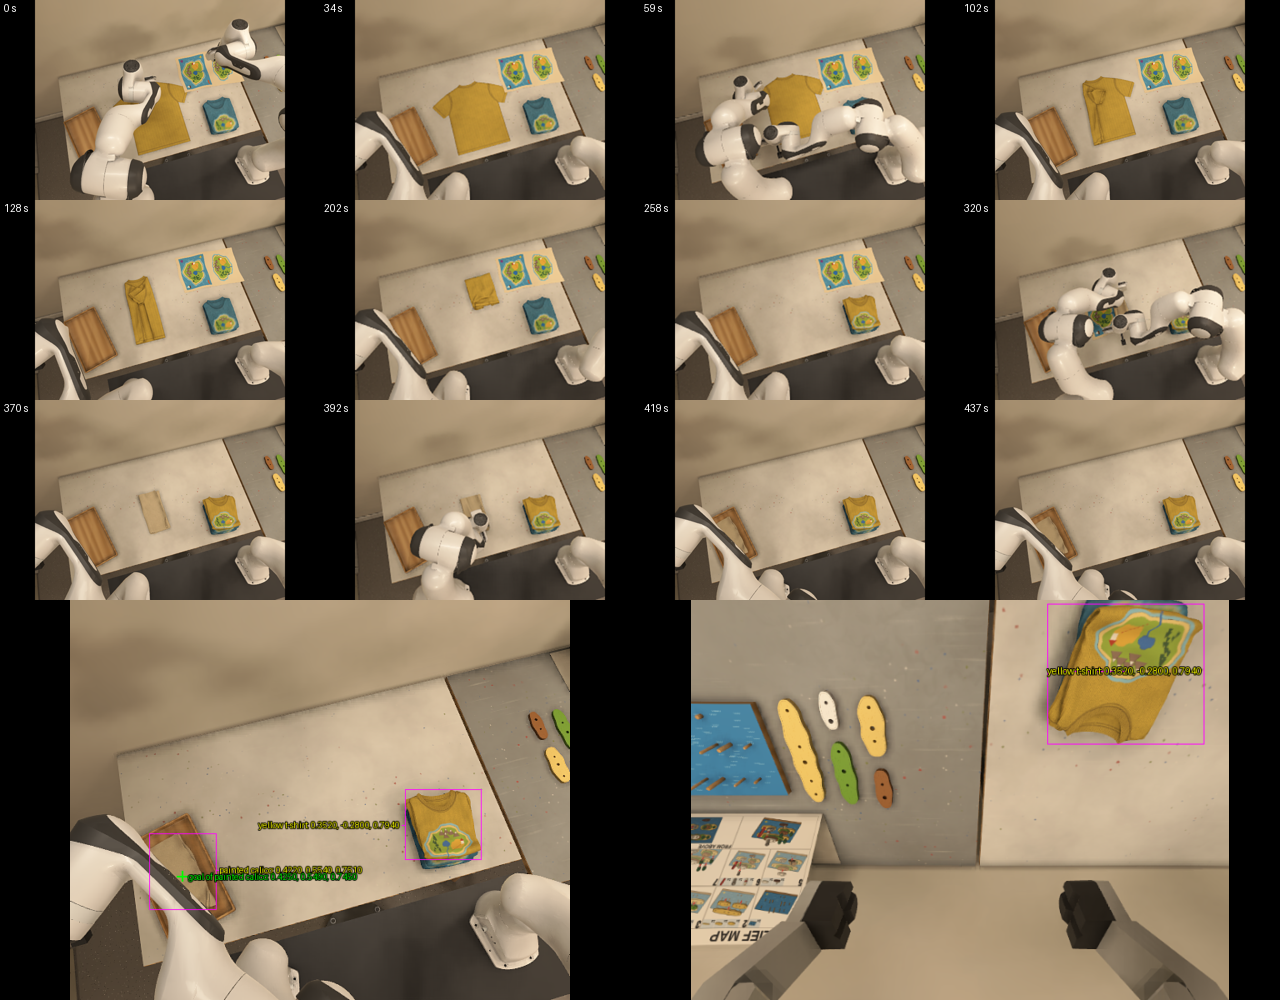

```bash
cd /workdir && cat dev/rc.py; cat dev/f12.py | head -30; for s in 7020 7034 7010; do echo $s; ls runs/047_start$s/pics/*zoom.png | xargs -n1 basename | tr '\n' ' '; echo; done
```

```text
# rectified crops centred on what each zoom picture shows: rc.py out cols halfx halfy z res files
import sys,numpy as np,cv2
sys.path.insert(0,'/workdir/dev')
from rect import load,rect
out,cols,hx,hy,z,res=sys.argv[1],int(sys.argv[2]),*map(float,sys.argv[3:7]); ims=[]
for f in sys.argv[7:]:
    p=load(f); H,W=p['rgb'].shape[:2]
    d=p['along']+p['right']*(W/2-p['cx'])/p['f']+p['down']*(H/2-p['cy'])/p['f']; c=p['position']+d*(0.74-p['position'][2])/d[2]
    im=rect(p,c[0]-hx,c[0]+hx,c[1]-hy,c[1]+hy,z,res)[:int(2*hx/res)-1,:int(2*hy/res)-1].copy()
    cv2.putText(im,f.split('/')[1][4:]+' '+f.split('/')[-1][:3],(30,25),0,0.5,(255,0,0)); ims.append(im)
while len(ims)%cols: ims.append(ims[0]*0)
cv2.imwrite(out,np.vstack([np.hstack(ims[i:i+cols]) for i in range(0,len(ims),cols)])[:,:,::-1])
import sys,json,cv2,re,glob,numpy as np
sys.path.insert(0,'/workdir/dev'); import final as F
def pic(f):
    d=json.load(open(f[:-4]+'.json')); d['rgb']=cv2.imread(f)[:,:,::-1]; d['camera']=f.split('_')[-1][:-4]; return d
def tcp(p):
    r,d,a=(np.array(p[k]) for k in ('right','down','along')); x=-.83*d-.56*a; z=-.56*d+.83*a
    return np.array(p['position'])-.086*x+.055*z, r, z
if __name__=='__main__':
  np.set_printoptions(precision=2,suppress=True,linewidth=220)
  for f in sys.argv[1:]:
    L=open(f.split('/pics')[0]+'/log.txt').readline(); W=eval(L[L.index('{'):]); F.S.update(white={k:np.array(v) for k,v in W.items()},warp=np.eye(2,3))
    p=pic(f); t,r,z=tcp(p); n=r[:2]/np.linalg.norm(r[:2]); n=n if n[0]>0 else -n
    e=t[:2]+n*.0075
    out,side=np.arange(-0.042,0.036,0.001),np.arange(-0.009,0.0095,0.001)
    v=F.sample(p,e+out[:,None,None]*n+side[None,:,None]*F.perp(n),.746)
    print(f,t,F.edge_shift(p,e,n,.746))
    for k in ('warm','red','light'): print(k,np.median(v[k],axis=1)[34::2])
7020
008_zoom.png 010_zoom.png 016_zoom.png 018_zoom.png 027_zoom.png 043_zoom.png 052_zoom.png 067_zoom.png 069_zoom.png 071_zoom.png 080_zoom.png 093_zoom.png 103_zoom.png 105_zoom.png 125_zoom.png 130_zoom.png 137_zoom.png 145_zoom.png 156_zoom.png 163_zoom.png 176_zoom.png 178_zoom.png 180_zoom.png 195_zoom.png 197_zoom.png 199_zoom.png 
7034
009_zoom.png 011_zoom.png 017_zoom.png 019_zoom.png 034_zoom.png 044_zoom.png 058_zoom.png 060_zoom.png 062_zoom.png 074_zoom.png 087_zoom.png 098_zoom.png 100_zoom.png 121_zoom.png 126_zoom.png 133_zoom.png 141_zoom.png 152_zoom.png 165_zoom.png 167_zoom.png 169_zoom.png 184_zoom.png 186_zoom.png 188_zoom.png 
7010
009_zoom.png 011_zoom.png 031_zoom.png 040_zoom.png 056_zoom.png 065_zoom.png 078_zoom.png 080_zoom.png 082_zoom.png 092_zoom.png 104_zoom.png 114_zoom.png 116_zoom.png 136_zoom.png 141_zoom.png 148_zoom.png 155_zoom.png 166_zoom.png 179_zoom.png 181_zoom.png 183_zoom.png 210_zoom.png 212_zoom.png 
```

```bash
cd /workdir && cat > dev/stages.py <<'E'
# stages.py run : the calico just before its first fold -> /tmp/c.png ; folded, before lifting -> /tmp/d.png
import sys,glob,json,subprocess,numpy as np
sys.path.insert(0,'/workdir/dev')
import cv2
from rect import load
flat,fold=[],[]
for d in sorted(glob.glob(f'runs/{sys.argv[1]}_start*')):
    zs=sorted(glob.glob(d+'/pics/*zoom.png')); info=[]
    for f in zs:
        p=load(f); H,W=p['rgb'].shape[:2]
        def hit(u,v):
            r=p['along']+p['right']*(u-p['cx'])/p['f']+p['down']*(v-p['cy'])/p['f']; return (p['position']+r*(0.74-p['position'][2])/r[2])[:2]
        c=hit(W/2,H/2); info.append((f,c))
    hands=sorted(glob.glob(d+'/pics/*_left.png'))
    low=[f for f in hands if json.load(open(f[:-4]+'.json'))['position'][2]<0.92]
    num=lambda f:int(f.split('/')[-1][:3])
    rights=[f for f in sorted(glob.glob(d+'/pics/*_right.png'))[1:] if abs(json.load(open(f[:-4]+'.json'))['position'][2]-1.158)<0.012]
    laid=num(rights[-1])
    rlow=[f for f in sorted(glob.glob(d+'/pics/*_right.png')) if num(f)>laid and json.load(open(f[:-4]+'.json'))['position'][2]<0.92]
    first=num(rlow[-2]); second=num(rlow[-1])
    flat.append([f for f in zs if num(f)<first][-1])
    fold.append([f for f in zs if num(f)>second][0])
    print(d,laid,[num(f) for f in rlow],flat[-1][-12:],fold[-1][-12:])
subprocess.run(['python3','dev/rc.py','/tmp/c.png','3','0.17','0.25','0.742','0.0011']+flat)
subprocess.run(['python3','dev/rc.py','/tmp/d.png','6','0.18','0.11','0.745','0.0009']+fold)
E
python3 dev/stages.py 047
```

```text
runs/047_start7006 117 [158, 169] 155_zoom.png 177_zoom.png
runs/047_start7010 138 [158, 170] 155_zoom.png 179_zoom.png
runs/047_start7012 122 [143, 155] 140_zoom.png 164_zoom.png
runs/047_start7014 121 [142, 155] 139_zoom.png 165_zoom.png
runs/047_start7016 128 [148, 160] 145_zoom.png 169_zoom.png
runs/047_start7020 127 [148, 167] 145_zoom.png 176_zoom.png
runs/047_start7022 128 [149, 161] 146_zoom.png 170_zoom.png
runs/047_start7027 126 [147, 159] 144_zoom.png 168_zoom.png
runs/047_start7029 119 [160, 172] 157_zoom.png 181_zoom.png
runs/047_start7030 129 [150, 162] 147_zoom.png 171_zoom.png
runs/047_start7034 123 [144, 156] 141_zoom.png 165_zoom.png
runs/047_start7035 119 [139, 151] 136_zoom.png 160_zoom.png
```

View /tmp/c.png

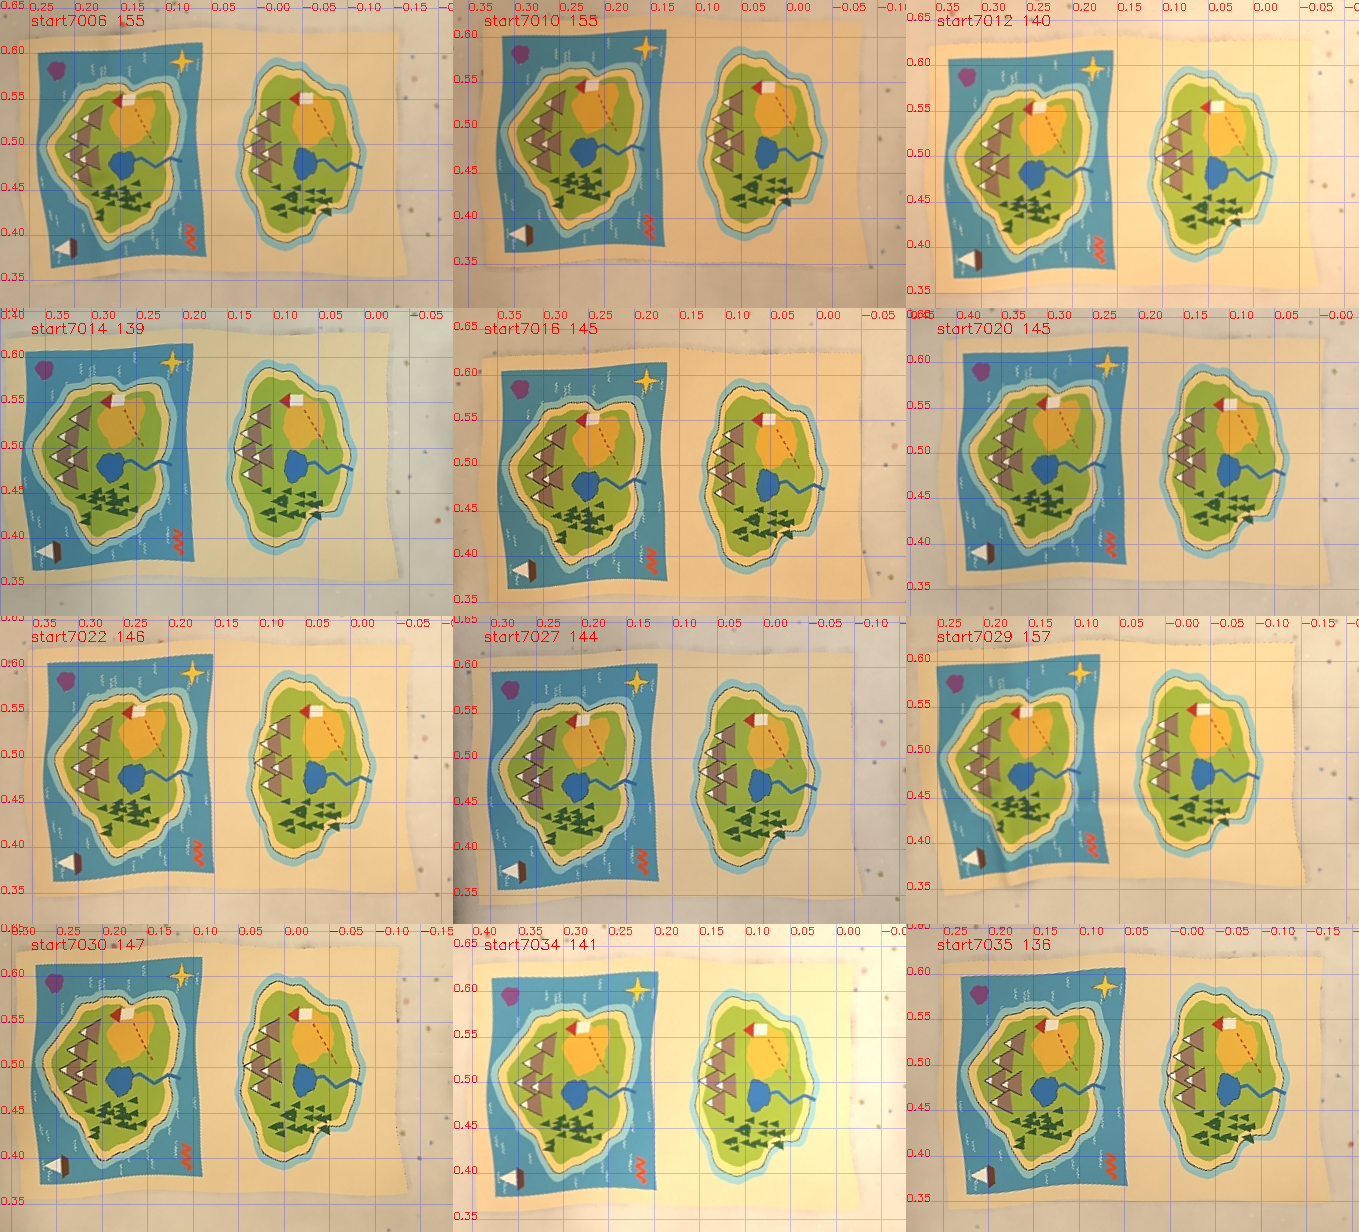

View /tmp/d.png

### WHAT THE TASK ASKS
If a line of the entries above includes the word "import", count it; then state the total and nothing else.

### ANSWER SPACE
7